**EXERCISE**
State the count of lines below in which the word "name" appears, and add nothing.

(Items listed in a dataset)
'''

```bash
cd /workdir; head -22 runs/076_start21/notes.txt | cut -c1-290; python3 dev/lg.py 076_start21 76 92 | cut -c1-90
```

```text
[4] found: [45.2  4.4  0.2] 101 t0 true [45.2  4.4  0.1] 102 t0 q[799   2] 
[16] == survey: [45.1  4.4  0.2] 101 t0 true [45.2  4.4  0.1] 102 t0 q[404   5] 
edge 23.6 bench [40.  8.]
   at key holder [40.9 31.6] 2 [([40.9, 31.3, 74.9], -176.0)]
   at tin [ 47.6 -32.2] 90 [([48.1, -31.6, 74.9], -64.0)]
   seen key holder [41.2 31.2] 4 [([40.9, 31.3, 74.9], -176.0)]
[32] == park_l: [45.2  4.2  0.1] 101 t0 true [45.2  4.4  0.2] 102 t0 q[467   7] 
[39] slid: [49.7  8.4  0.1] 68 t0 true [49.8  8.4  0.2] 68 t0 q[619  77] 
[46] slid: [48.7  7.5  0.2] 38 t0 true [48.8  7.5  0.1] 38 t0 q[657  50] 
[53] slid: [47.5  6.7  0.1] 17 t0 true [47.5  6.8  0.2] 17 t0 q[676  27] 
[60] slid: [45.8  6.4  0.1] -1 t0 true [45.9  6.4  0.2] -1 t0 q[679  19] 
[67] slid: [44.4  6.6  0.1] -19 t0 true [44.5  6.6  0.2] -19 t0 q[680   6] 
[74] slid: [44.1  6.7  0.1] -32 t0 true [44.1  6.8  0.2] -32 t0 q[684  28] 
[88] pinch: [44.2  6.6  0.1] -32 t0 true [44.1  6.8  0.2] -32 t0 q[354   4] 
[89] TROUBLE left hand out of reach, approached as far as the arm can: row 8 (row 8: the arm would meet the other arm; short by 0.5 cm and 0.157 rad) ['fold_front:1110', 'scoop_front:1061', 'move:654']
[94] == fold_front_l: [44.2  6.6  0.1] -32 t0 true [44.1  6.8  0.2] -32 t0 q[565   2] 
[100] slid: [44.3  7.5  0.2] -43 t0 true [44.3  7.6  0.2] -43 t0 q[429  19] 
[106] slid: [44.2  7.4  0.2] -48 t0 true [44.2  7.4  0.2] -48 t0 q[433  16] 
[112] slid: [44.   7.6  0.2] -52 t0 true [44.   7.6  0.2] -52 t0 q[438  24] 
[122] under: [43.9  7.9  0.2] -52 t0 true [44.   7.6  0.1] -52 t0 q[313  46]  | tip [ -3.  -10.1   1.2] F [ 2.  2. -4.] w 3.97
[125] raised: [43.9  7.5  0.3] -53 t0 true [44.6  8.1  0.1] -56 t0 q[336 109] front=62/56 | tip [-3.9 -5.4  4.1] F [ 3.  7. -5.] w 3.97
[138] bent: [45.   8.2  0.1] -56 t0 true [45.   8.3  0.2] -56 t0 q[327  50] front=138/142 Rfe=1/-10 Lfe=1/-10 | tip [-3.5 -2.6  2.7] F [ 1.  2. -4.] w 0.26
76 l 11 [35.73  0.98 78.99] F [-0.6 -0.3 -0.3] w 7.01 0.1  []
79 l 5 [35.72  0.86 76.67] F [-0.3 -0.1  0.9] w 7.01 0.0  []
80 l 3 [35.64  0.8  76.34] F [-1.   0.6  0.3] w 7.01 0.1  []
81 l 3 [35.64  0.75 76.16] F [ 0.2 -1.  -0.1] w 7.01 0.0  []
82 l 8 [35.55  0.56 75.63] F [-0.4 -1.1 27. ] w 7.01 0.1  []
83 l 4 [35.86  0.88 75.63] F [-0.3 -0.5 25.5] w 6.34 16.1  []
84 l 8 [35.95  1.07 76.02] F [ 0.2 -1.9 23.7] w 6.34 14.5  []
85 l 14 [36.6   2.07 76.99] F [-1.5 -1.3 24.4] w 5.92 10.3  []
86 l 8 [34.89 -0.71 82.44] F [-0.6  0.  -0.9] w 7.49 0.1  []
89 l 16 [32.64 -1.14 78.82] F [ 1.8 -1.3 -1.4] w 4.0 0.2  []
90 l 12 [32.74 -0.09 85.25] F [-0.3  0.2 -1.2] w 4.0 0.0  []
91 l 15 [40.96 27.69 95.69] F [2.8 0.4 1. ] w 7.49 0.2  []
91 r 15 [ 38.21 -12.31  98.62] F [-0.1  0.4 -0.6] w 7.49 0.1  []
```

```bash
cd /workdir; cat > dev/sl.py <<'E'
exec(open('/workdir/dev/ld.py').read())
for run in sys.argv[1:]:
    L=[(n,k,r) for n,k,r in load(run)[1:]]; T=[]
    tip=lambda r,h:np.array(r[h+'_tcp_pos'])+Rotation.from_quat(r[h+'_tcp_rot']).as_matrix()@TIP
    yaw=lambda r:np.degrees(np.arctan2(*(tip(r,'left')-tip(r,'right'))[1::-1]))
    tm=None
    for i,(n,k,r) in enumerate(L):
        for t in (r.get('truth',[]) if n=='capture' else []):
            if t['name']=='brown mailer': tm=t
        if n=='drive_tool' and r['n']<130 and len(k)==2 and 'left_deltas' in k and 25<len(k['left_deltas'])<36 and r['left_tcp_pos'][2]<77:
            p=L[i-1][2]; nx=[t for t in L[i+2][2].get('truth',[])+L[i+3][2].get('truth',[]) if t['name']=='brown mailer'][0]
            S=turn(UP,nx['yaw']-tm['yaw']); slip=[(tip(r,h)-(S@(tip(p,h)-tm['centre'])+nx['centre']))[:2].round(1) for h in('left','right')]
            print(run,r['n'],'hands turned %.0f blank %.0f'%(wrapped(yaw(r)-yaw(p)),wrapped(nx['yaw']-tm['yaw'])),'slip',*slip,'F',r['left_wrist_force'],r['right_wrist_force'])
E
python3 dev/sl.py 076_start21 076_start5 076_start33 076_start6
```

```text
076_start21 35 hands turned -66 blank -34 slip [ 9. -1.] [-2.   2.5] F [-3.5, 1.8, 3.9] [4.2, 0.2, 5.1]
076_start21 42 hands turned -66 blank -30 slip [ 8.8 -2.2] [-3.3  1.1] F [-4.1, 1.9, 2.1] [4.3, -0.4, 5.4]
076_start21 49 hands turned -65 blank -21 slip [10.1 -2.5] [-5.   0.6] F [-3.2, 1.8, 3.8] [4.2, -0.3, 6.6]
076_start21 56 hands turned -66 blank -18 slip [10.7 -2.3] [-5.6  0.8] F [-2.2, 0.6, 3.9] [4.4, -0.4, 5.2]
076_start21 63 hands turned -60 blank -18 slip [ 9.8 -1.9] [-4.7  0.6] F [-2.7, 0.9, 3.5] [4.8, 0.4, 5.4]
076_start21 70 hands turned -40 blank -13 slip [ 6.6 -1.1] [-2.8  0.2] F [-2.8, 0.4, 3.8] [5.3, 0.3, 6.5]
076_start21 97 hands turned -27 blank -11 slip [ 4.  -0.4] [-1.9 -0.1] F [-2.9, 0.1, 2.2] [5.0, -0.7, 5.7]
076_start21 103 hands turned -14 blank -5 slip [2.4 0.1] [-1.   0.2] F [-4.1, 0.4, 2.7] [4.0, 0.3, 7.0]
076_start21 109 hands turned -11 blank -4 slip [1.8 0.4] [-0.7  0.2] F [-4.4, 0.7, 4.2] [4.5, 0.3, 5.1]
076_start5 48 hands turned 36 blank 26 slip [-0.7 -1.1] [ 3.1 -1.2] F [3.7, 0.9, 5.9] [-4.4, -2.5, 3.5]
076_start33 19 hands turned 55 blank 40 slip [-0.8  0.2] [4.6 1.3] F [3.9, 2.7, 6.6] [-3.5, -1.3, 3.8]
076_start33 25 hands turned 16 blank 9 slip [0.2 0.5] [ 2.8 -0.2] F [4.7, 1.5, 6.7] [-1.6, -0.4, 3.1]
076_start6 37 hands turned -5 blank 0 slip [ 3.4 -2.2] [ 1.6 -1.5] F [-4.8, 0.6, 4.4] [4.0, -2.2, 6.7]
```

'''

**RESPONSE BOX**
2